Overtime, he has repeatedly shown me just how special a mother-son relationship can be. There have been countless times when he has sensed that I’m not having a great day and asked, “Is something wrong, is everything ok?” Every time he shows his insight by asking me that question, suddenly everything is ok. When on my past birthday he wrote and performed a rap song for me in which he said that I was “as pretty as a pearl” and would “always be his number one girl”, I told him that I’d remind him of this day in the future. I’m not a mother who holds on to most of her kids’ home-made cards and art projects, but this rap poem, I locked up inside the cover of our Will and Trust packet. As I’ve watched my son command the stage as Mr. Darling in Peter Pan or sing as Rolf in the Sound of Music at school plays, I’ve been overwhelmed with relief that despite not knowing “how to raise a boy” and teaching him to pee sitting down, I’ve clearly done something right. I’ve raised a boy with the confidence to walk on a stage and completely inhabit the persona of someone else. I can’t imagine being filled with more pride. I can’t imagine not being a mother of boys.
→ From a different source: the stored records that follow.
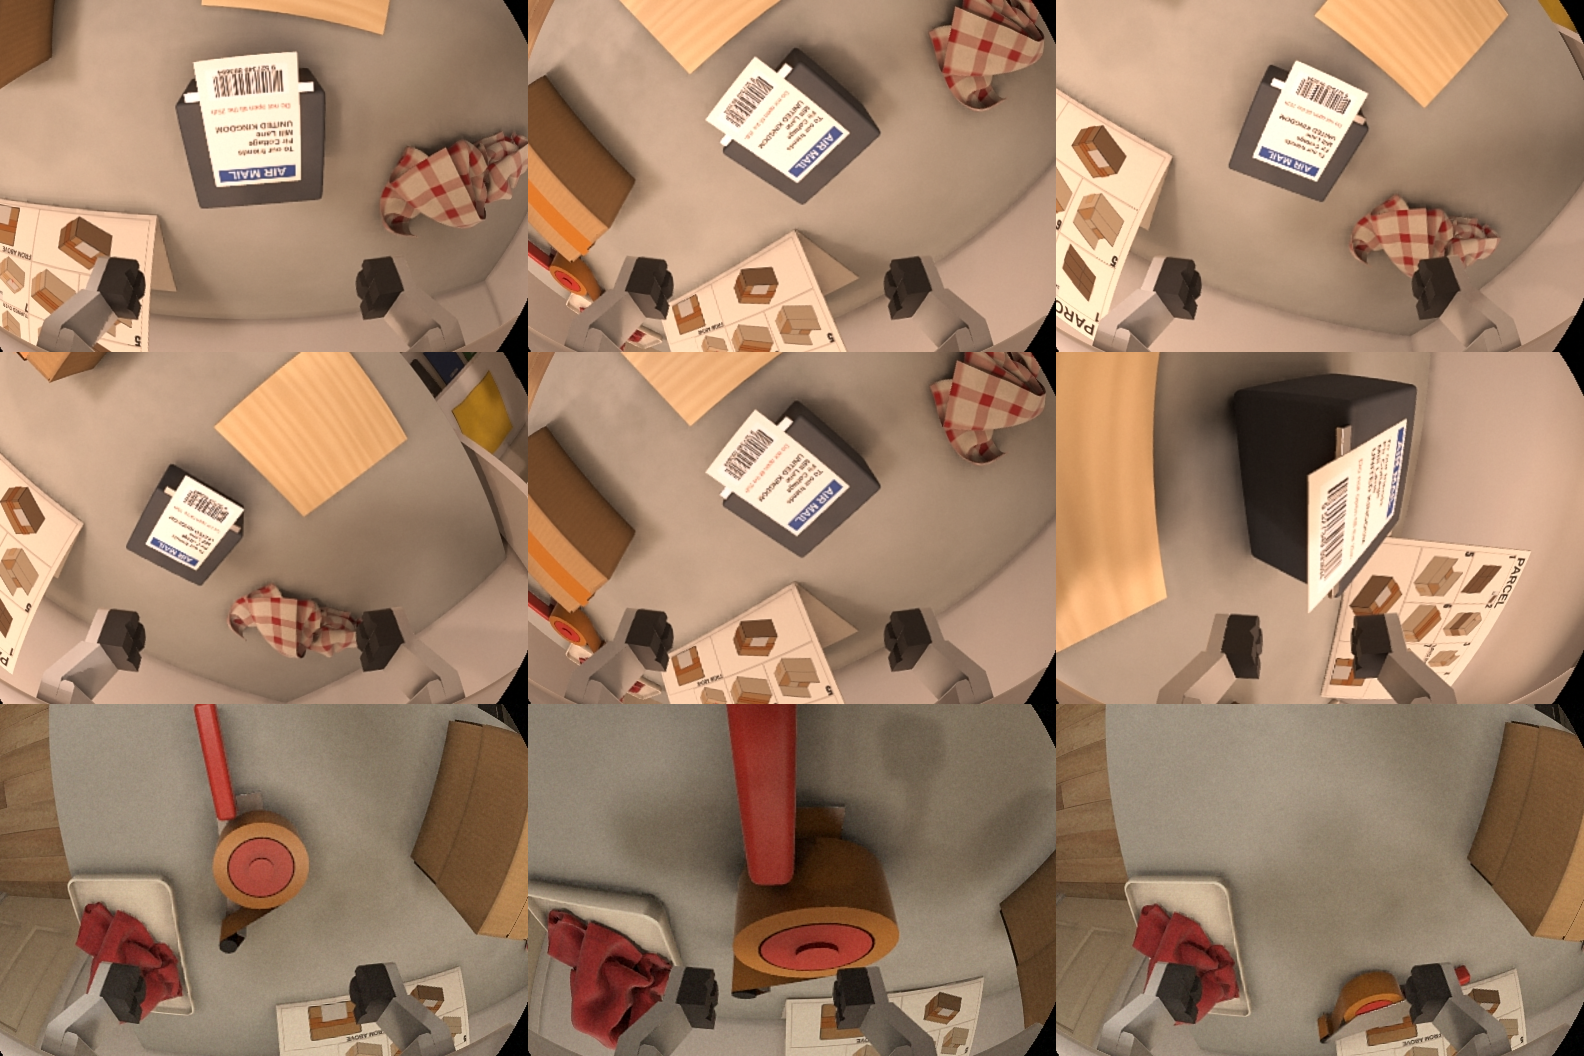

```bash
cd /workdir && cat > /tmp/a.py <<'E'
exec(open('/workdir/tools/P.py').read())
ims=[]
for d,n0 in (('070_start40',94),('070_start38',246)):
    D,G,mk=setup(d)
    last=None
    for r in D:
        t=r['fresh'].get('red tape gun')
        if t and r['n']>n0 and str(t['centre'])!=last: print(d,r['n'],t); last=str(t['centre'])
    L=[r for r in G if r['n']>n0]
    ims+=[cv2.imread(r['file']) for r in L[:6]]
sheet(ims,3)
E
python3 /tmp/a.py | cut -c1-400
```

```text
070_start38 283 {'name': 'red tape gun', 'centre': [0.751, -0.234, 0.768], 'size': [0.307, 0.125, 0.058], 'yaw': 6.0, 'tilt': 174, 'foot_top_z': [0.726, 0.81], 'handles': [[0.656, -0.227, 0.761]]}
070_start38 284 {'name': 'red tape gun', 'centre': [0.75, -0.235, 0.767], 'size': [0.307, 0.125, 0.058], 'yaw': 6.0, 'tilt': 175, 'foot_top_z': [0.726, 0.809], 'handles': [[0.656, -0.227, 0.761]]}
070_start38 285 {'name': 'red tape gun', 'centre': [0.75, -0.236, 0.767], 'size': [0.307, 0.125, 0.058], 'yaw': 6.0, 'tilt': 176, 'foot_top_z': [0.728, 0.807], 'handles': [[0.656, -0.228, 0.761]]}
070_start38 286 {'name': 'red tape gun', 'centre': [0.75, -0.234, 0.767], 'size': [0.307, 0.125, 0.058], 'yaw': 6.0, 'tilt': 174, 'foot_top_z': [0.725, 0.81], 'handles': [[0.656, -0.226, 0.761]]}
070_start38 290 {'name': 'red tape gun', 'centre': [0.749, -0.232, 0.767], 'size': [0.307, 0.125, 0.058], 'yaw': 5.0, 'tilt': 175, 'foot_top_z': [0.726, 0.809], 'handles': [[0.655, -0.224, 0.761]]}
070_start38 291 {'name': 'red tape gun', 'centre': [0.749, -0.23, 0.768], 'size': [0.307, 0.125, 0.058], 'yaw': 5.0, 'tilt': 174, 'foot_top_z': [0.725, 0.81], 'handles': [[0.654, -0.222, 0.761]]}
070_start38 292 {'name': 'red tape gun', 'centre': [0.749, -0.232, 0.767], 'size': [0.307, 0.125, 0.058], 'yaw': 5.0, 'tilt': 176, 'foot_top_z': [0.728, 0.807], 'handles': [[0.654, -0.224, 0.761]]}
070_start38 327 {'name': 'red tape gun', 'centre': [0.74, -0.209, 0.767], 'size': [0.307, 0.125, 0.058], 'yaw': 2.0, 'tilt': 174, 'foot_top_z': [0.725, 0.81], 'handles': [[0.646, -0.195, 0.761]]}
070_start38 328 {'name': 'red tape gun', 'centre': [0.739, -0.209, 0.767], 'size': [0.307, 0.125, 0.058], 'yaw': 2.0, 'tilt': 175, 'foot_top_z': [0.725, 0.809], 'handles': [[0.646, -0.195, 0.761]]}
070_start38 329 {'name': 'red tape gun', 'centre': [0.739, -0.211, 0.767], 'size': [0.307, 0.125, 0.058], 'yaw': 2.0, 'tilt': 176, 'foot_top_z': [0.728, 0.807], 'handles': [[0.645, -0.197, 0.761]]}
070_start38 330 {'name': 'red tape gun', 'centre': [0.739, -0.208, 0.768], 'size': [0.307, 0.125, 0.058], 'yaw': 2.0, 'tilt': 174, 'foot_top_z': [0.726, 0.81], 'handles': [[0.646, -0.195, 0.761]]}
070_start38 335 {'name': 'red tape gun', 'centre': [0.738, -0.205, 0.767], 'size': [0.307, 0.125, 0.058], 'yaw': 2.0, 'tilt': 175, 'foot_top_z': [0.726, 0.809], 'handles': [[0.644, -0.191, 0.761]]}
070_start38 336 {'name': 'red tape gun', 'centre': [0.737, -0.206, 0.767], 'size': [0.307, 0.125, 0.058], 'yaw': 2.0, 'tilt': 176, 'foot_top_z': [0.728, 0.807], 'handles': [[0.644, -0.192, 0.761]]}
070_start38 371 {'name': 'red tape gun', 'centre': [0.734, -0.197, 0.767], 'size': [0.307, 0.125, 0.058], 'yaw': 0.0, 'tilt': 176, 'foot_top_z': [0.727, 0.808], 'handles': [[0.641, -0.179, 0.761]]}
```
As he asks me for his first cup of coffee, my imagination runs wild with all the different scenarios of our potential future mother-son coffee dates. While one moment we are in Paris during his semester abroad, the next moment we are back at the kitchen table on one of his home visits. Then we are sitting in a coffee shop in the West Village a few years later, and he is telling me all about someone who confirms that I may not continue to be his “number one girl.” Suddenly it’s a few years later, I’ve got more white hair, and we are in his Seattle kitchen. He is pouring my coffee because I spent the night up with his baby, to give them a break. He gives me a hug as he hands me my mug. I take a big inhale and sneak in smelling the scent of my boy along with my steaming coffee. He thanks me for giving them one night of sleep…for everything….for being his mom.
“Mom, Mom…” he jolts me back to our present day kitchen. “So can you make me a cup of coffee? I’m trying to study for my final and I keep falling asleep.”
“Yes, honey,” in as casual a tone as I can muster. “I’d love to.”